As far as the Concorde's safety record is concerned, one fatal accident over the total flying hours of its entire very small fleet makes the accident rate rather poor when compared to airliners with thousands of aircraft of a particular type flying maybe 6+ hours per day on average.
mfbutzin
mfbutzin 1
Greed shut it down, they wanted to increase the rate for each seat then the Internet opened much faster ways of communicating 24/7. But they still wanted that 10k per seat the airports wanted their skim, FOB had to have their fee, city, etc that slice of the pie was getting slimmer and slimmer all the while I can FaceTime a call to London for 1/16 of the price for f just the tax for the seat. Look at the 747 it carries a huge amount of people compared and it is old and still producing revenue for some companies as well as cargo, it even feeds the vultures at the gate and still make a profit.
BrorMonberg
Bror Monberg 3
It's all economics. Were Concorde a moneymaker...we'd still be flying it. Best of luck to BOOM.
MikeMohle
Mike Mohle 2
Sounds like a bargain and quicker too. Last time BClass on BAW was 11K PHX>Heathrow R/T.
TorstenHoff
Torsten Hoff 1
CNN's coverage of this: http://www.cnn.com/2016/03/24/aviation/boom-supersonic-plane-virgin-space-company/index.html
rayzeeman
Ray Zimmermann 1
The article states, "The Virgin Group spokeswoman said the partnership remains in its "early days," although Boom says it could begin test flights at the end of next year." Does anyone think it is possible that they could actually be test flying by that time? Not saying they can't, just asking.

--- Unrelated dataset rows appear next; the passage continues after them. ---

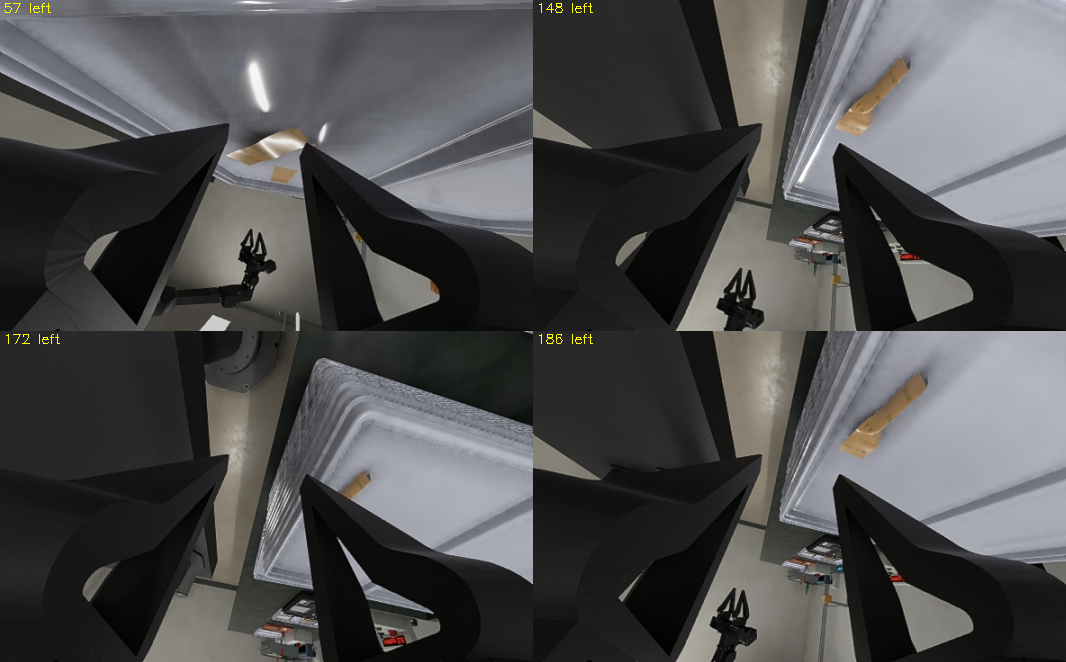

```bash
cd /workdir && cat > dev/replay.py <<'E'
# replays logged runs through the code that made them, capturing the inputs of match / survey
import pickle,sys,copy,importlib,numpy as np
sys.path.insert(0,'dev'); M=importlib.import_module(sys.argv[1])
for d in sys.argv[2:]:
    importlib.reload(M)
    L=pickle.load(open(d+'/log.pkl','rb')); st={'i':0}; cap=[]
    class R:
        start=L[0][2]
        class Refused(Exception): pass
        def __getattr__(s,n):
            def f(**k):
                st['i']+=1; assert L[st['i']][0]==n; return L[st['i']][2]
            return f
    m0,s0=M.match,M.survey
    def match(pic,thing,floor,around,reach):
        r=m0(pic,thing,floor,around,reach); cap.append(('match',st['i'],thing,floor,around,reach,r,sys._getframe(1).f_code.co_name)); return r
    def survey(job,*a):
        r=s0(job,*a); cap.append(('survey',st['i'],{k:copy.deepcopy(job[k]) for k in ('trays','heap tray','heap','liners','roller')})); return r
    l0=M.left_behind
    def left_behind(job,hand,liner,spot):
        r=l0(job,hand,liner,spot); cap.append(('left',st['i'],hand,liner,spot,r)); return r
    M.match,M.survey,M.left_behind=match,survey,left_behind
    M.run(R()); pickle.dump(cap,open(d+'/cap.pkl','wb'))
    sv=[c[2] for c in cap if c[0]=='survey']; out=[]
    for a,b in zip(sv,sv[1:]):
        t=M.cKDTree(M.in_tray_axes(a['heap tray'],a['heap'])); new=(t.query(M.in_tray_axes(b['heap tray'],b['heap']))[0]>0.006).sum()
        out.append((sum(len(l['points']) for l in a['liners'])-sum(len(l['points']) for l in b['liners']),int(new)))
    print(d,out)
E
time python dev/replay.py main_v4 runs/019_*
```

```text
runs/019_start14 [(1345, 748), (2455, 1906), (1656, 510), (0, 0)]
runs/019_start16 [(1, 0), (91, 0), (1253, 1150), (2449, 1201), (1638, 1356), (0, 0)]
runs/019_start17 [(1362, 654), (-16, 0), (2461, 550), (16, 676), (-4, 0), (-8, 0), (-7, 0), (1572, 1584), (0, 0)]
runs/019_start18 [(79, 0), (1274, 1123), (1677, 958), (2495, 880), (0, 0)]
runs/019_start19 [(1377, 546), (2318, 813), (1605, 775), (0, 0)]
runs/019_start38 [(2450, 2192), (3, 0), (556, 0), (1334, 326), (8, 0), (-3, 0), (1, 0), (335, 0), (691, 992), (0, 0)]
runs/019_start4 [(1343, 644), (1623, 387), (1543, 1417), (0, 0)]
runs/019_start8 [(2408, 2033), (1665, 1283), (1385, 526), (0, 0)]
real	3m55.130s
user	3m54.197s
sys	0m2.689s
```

They don't state how far they are into the design of this thing or if they have started bending metal yet, just seems rather ambitious.
TorstenHoff
Torsten Hoff 1
I think test flights would be with the 1/3 scale prototype they've been working on. And that would be subsonic.
mattgoyder
Matt G 1
Boom sounds like one of those ironically unwise names, like when you call your dog "lucky" and have to keep fishing him out from around the axles of your neighbors' cars.
rad2
The second to the last paragraph is the key. Will these planes be allowed to operate over land anywhere in the world? The next, undiscussed issue is range. Will this plane do more that LHR / CDG to JFK / BOS / IAD / YUL? Maybe routes from the Gulf States to SIN / BKK are in reach, but land transit is involved. Time will tell, but how many investors will get behind this? Does Branson and Bezos have enough to bankroll the project?
akayemm
Er.A.K. Mittal 1
Innovating beyond Concorde proves humans continue to move forward on the "wheel" invented eons ago .
yr2012
matt jensen 1
Cheaper than the original Concorde.
MGTD
Charles Peele 0
Just let "Mikey try it"......Words of an old TV commercial.